Conclusion: Therefore, if there be an atheist in existence, God the infinite
and perfect exists.
V. Stating the substance of the above propositions in another
form.
1. If any event ever occurred, an infinite,
free, and perfect Being must exist; showing, if any event ever occurred
it must have been finite, dependent, and in time. Finite, because an infinite
event is an absurdity; dependent, because whatever is not infinite is not
necessary and therefore cannot be independent. That is, it must be dependent
in time, because an event is an occurrence, a something that comes to pass,
begins to be. An eternal event is impossible and a contradiction; it must,
therefore, occur in time.
2. If anything finite, dependent, and
commencing in time exists, it must have had a cause out of and superior
to itself. This we have abundantly seen. Therefore, if anything finite,
dependent, commencing in time, exists there must be a First Cause; and
this Cause must be a self-existent, eternal and necessary Being; that is,
his existence must be necessary, or the ground of his existence is in himself.
But as a Cause, he must be free. We have seen that a necessary Cause must
be an eternal Cause, and that an eternal Cause implies eternal events,
which is a contradiction. A First Cause, then, must be a free, intelligent
Cause; hence if any event ever occurred, there must be an infinite, free,
and perfect Being existing as a First Cause.
But of this First Cause let me further
say: We have seen that a First Cause must be a self-existent Being, consequently
that he must be immutable in all his attributes; he must therefore be infinite
in all his attributes; and an absolutely perfect Being must be perfect
in all the attributes which he possesses.
3. Again, we have seen that the existence
of atheism as an event implies the divine existence.
4. Again, if the possibility and reality
of theism should be denied, the denial itself would be an event and imply
the existence of God.
5. From the foregoing propositions,
it follows, that if the universe of creatures is all matter, God must exist
as the infinite and perfect First Cause.
6. Again, if the universe of creatures
is all mind, as the Idealists maintain, God must exist as the First Cause.
The same is true if the universe is only thought, as the extreme school
of Idealists maintain. The existence of thought is an event, and really
implies the existence of an infinite and perfect First Cause.

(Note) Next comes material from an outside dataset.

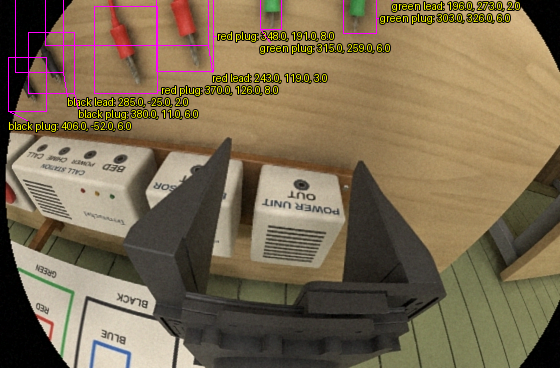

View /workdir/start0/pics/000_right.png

7. But further, it has been laid down
as a self-evident proposition, that whatever is self-existent is infinite.
Of matter it should also be said that it cannot be infinite, for since
one of its essential properties is form, and whatever has form cannot be
infinite, it must therefore be finite and dependent, and imply the existence
of a First Cause out of and above itself; which First Cause is self-existent,
infinite, and perfect.
8. Again, our own minds we know to
be limited or finite. Our conscious existence implies the existence of
God.
9. Again, from what has been said it
follows, that whether the universe is all matter, or all mind, or only
thought, or whether all this matter, mind, and thought exist, God's existence
is equally implied as the infinite and perfect First Cause.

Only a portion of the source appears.